Summary

Within the scope of the seismic response of reinforced concrete structures, the goal of this project is to study the response of flat slab floors with drop panels at a large scale (representative of real structures), made with concrete with coarse recycled concrete aggregate (CRCAC), under combined gravity and lateral loads, to develop a Seismic European Code regulation for such structures. It will be the world’s first pseudo-dynamic and cyclic tests on CRCAC flat slabs and methodologies for safety checking will be proposed for implementation in design codes.

Testing a drop panels solution is aligned to the UN’s sustainable development goals, particularly for the reduction of material consumption and the associated CO2-eq production. In the last decades, the dominant structural typology with respect to buildings and parking garages has been flat slabs in ordinary concrete. Despite its architectural advantages due to a flat soffit, the material consumption of this type of structure is highly inefficient and is thus associated to a non-justified environmental impact. This is shown in Figure 1, which compares the kg of CO2-eq/m2 of floor area of 6 slab typologies. For moderate to large spans, the flat slab solution (curve c1) is highly inefficient, while drop panels (curve c2) present much lower impacts but have a comparable economic and social performance. Such difference in environmental impact is due to structural efficiency (material only arranged where needed). Figure 1 shows that reinforced concrete structures have similar, or better, environmental impact than timber or steel when the material is used in a sound manner.

Figure 1 – Analysis of CO2-eq per unit of built surface for different structural solutions (adapted from Regulez et al. 2022)

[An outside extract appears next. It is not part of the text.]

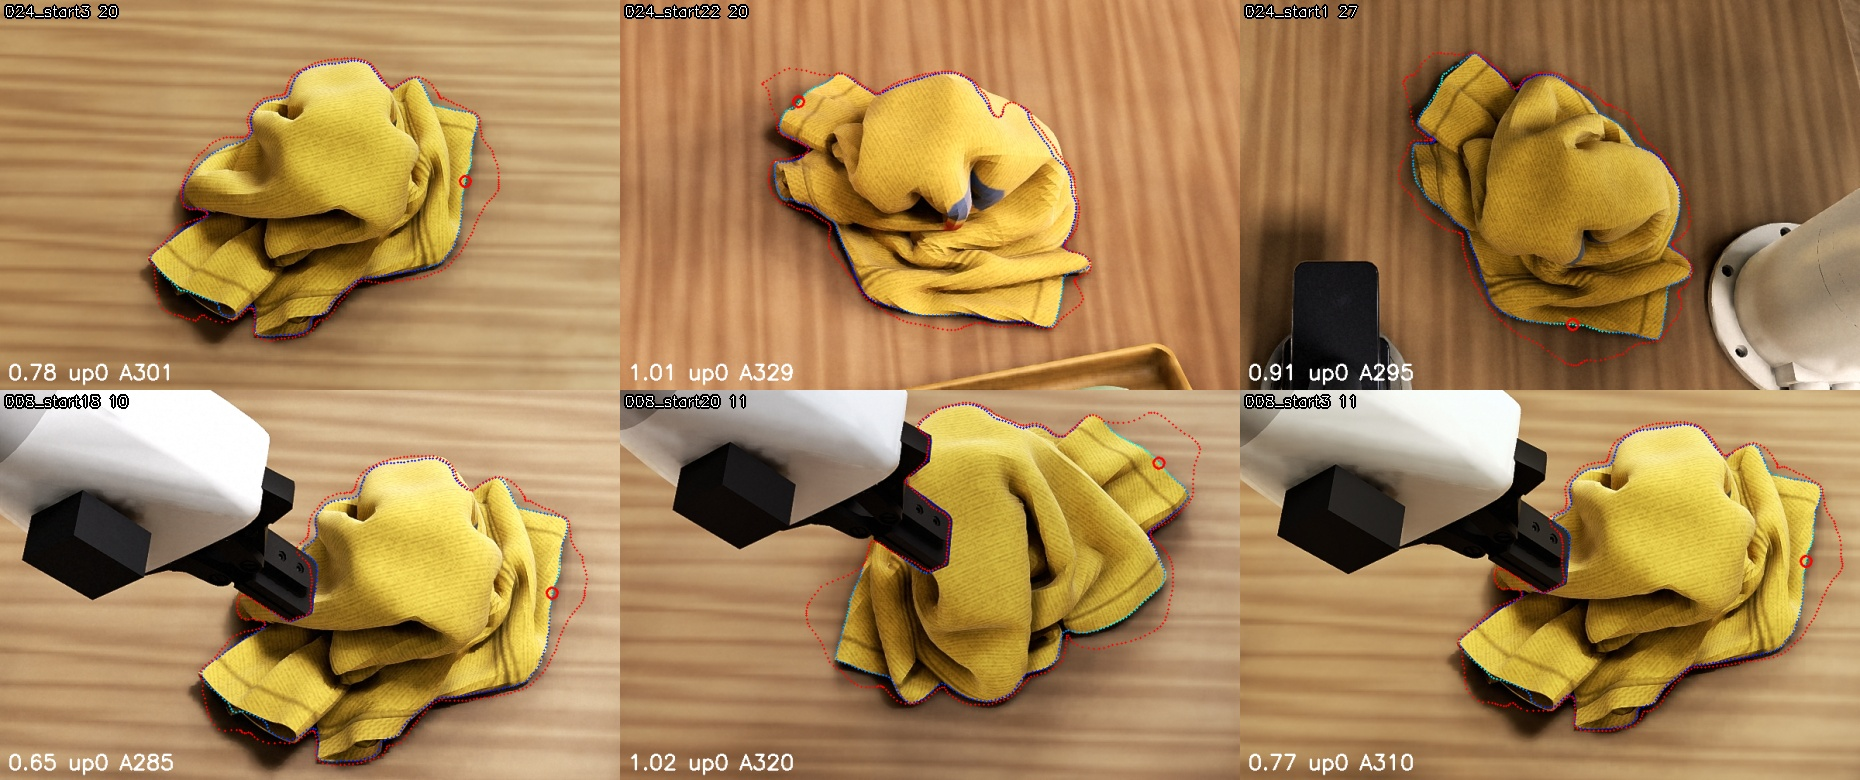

This is the case of flat slabs, a common and resource-efficient structural solution. Slabs are the main portion of the total concrete volume used in a building and are a prime candidate for structural CRCAC. However, there are few studies on the punching behaviour of flat slabs made with CRCAC under gravity loading, hindering the practical use of CRCAC. Furthermore, no studies exist on the seismic behaviour of CRCAC flat slabs, which is a subject of special importance in moderate to intense seismic areas. Unsatisfactory knowledge about the behaviour of CRCAC flat slabs under gravity loading and, especially, seismic actions, and lack of demonstrative example are obstacles to a larger use of CRCAC, justifying the need for research on this subject.

Flat slabs seismic response can be satisfactory, in combination with a primary wall or frame system to limit P-delta effects and damage to non-structural infills (Fardis, 2021). Seismic regulations in Europe for flat slab structures are still being developed (Fardis, 2021), with new provisions in the draft Eurocode 8. Application to these in the design of a large-scale test is an important verification A further relevant aspect is the study of the detailing for corner and edge connection. Previous tests showed the importance of these (Coronelli et al. 2021), while seismic design rules and European code specifications are required.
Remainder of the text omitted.